Mike Eason is celebrating with 50 of his closest friends and family at a victory party at the Georgia Racing Hall of Fame tonight.
Eason won the special election for the Mayor of Dawsonville with 61.51 percent of the vote on Tuesday.
Eason, who was appointed acting mayor in December, drew 195 votes while 120 were cast for former Mayor James Grogan.
The election results were read aloud at the Dawson County Board of Elections Office at 7:25 p.m.
Out of 1,920 registered city voters, 317 cast votes in the special election.
Early voting comprised of 188 votes; absentee voting comprised of 5 votes; voting day racked up 124 votes and there was one provisional ballot cast.
Eason, 67, will be sworn in April 9 and will serve out the remainder of the mayor term, through Dec. 31, 2019.
"I want to thank all the people that came out to vote, no matter how they voted, because that's important that people have a say so in Dawsonville as to how they want their government run," Eason said after the votes were tallied. "I feel like we ran a pretty clean campaign, no problems with both parties. I want to thank everybody that supported me...I was greeted in homes throughout the community, talked to people, was invited into houses, they wanted to know what I thought, what I wanted to do, what was going on in the city and what's happening."
Eason said he thinks there is great potential for the city under his leadership.
"I think we have a great opportunity in the next couple of years to make some real changes in our community to help it develop, not necessarily grow as much, but develop into a destination location," he said. "We've got a lot of things in process. At the council meeting last night we talked about a resolution on speeding, we're working with the board of education to lower the speed limits here in the city. We're doing things a lot more professionally...and we've got a lot of new policies in place and a lot more coming down the road."

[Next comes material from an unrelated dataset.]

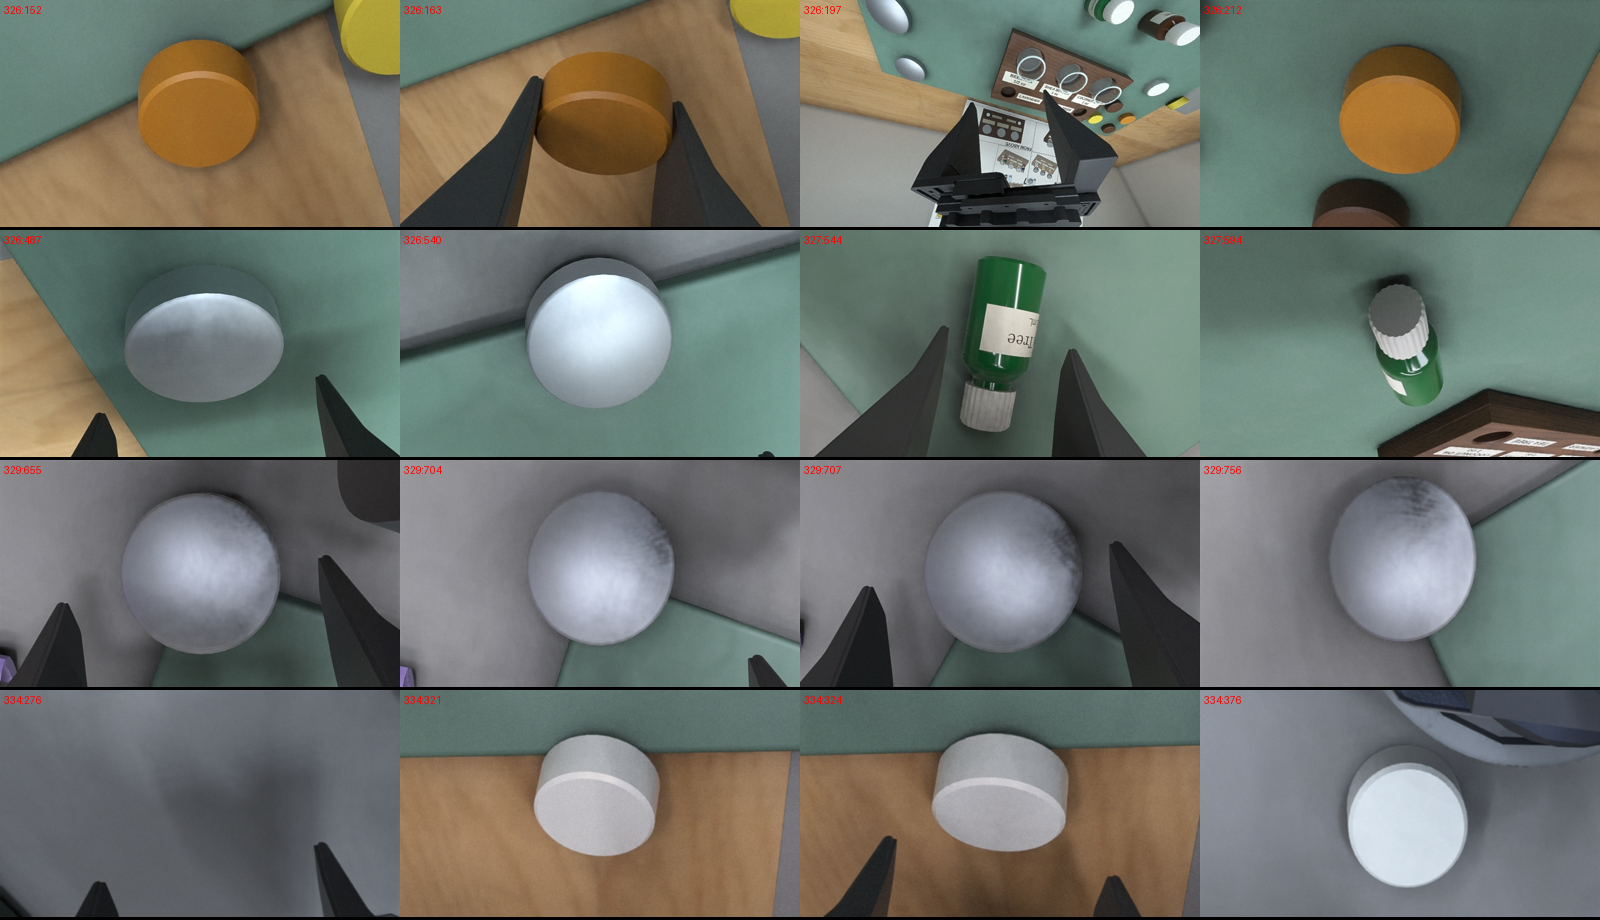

Eason was formerly the City of Cumming police chief and Deputy State Inspector General. He worked as a special agent for the Georgia Bureau of Investigation for over 30 years.
He has lived in Gold Creek since 2012.
Grogan, 75, was seeking to finish a term that he started on Jan. 1, 2016 that was cut short by a vote of city council last year.
He appealed the council's decision but was officially removed from the seat in October.
Grogan was outside the board of elections all day Tuesday with signs, waving to voters as they drove by.
"I got beat, I don't know what else to say. I ran as good a race as I could run," Grogan said. "I have had a lot of negatives against me every week in the news and it's hard to fight that, especially when you know you haven't done anything wrong. I'm ready to move on to something else now."